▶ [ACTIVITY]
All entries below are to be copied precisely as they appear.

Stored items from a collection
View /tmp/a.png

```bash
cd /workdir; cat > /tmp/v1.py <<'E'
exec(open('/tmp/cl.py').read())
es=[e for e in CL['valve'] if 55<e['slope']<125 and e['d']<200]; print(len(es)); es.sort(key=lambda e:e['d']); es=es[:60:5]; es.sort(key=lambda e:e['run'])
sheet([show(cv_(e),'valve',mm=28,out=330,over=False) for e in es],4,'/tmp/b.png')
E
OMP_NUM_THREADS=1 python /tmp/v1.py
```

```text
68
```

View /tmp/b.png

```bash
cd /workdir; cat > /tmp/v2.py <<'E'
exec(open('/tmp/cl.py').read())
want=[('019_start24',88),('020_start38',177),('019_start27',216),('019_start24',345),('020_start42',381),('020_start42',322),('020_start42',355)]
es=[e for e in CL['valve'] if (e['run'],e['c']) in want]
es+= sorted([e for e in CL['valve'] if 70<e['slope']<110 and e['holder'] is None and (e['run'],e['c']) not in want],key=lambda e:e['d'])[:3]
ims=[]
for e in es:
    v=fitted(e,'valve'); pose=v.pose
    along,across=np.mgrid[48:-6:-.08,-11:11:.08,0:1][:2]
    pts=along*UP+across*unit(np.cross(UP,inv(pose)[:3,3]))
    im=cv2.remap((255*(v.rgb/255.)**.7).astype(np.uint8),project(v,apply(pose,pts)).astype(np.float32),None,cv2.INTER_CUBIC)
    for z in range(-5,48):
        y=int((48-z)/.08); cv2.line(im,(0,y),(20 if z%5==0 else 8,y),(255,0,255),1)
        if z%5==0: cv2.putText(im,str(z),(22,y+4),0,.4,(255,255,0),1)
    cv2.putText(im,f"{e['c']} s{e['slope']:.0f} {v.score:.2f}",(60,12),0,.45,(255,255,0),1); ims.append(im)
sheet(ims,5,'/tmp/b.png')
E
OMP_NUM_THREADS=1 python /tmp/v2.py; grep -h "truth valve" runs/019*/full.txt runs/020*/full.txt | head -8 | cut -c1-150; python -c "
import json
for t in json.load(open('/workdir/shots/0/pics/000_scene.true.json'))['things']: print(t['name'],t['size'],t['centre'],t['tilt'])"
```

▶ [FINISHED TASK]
View /tmp/a.png

```bash
cd /workdir; cat > /tmp/v1.py <<'E'
exec(open('/tmp/cl.py').read())
es=[e for e in CL['valve'] if 55<e['slope']<125 and e['d']<200]; print(len(es)); es.sort(key=lambda e:e['d']); es=es[:60:5]; es.sort(key=lambda e:e['run'])
sheet([show(cv_(e),'valve',mm=28,out=330,over=False) for e in es],4,'/tmp/b.png')
E
OMP_NUM_THREADS=1 python /tmp/v1.py
```

```text
68
```

View /tmp/b.png

```bash
cd /workdir; cat > /tmp/v2.py <<'E'
exec(open('/tmp/cl.py').read())
want=[('019_start24',88),('020_start38',177),('019_start27',216),('019_start24',345),('020_start42',381),('020_start42',322),('020_start42',355)]
es=[e for e in CL['valve'] if (e['run'],e['c']) in want]
es+= sorted([e for e in CL['valve'] if 70<e['slope']<110 and e['holder'] is None and (e['run'],e['c']) not in want],key=lambda e:e['d'])[:3]
ims=[]
for e in es:
    v=fitted(e,'valve'); pose=v.pose
    along,across=np.mgrid[48:-6:-.08,-11:11:.08,0:1][:2]
    pts=along*UP+across*unit(np.cross(UP,inv(pose)[:3,3]))
    im=cv2.remap((255*(v.rgb/255.)**.7).astype(np.uint8),project(v,apply(pose,pts)).astype(np.float32),None,cv2.INTER_CUBIC)
    for z in range(-5,48):
        y=int((48-z)/.08); cv2.line(im,(0,y),(20 if z%5==0 else 8,y),(255,0,255),1)
        if z%5==0: cv2.putText(im,str(z),(22,y+4),0,.4,(255,255,0),1)
    cv2.putText(im,f"{e['c']} s{e['slope']:.0f} {v.score:.2f}",(60,12),0,.45,(255,255,0),1); ims.append(im)
sheet(ims,5,'/tmp/b.png')
E
OMP_NUM_THREADS=1 python /tmp/v2.py; grep -h "truth valve" runs/019*/full.txt runs/020*/full.txt | head -8 | cut -c1-150; python -c "
import json
for t in json.load(open('/workdir/shots/0/pics/000_scene.true.json'))['things']: print(t['name'],t['size'],t['centre'],t['tilt'])"
```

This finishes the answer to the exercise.